On the floor of the Bryce Jordan Center, THON children and their families shoot their water guns, play games, dance and play, but behind the scenes they took solace in the more relaxed family lounges.
Organizers of the 2013 Interfraternity Council/Panhellenic Dance Marathon provided two of these safe havens for THON families — one in the South Annex, accessible on the ground floor, and another in a quieter upstairs location, Family Relations Captain Lauren Hoyt said.
The family lounges were inaccessible to THON organization members to allow the families to take a break from the chaotic excitement their Penn State friends had to offer on the floor.
“A lot of them are still in treatment and just want a break,” Hoyt (junior-public relations) said.
In the South Annex, the OPPerations Committee divided the room into separate areas for different age groups, while decorating the room to appeal to the kids, Hoyt said.
In the teen-focused area, video games including a Wii were accessible. In other areas, kids could get a peanut butter and jelly sandwich at the new snack bar, play cards or kick back on the couches.
The room also held various activities throughout the day including a parent information session for parents that wished to take a break and learn about THON, she said.
Though the lounges were only accessible to a limited group of people, all different kinds of committee members worked to make the South Annex family lounge possible — from the hospitality committee providing food to the OPPerations committee setting up the decorations and various stations, she said. The rules and regulations committee also worked to make sure the room was safe and that the families had what they needed.
In an even milder environment, the upstairs family lounge served as a haven where families could get away from the rush of the floor and the busy activities of the downstairs lounge, Hoyt said.
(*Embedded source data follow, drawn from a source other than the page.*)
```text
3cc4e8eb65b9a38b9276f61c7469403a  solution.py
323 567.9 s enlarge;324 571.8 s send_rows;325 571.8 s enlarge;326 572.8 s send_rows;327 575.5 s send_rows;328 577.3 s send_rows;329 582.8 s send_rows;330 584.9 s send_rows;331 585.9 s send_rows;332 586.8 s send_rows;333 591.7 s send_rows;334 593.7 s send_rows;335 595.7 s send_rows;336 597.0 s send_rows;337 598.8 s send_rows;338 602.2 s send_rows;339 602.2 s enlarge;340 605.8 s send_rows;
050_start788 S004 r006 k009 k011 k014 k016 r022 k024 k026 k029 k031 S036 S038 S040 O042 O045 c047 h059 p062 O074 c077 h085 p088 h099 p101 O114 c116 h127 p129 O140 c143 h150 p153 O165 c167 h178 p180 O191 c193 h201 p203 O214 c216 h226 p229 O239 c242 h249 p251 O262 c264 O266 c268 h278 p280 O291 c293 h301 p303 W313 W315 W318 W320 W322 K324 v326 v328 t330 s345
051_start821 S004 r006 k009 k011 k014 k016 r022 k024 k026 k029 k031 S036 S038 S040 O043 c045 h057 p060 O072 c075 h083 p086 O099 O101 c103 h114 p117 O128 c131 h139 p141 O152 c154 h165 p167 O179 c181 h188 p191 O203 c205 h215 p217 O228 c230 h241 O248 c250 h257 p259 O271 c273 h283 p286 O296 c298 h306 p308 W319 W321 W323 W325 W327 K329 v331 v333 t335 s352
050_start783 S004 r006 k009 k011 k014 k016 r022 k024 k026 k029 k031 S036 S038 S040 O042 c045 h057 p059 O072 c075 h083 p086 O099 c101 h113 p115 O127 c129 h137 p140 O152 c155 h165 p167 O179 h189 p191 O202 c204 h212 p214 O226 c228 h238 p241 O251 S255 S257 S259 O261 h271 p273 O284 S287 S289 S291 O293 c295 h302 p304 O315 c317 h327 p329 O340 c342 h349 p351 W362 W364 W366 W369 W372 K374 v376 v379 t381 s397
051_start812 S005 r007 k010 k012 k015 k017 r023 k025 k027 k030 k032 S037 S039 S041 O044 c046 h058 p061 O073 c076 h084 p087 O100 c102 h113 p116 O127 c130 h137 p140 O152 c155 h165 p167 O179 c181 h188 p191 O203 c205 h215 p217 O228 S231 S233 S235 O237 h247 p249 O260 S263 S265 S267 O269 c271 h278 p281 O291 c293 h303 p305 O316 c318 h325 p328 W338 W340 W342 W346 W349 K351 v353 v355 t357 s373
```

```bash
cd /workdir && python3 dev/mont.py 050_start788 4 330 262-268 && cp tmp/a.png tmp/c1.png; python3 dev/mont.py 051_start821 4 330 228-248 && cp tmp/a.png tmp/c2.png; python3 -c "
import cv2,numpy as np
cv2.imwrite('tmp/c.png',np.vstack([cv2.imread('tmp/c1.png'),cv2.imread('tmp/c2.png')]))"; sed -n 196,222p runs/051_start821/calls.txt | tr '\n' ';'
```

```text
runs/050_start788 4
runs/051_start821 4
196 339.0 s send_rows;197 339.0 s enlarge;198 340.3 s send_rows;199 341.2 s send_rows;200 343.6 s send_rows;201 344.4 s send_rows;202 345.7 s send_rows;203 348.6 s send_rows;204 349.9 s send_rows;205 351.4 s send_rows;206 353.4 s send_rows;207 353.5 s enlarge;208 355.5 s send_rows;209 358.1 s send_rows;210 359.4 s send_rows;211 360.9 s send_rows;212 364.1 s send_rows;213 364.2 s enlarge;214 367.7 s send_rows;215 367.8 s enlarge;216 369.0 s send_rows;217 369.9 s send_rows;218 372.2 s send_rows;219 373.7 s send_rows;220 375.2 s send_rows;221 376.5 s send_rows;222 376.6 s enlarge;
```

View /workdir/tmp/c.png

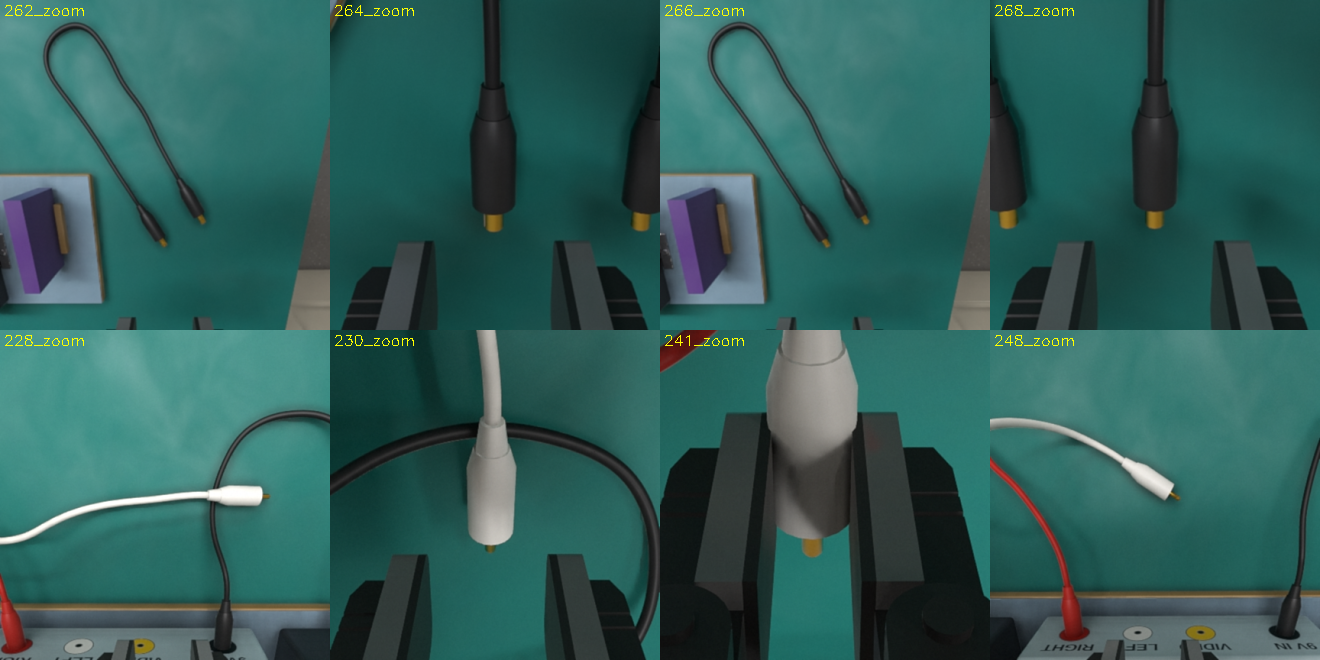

THON organizers developed this lounge into an even more relaxing area with smaller toys for young children, she said.
Hoyt said families would go back and forth between the lounges and floor as their THON organizations and dancers would often "wear them down."
Another part of the family-oriented behind the scenes of THON was the Inspiration Wall, which included pictures and information from many of the THON children.
Family relations captains put these posters together with the permission and help of the families, though not all families opted to have posters of their child, she said.
Christina Hefferon and Lauren Riley, who raised money to be independent dancers this year but were not selected to dance, were admiring the wall during their 12-hour visit to the floor Saturday morning.
Hefferon (senior-biobehavioral health) said the wall was there to remind dancers why they're dancing — for the kids.
“It makes it more real,” Riley (senior-finance) said.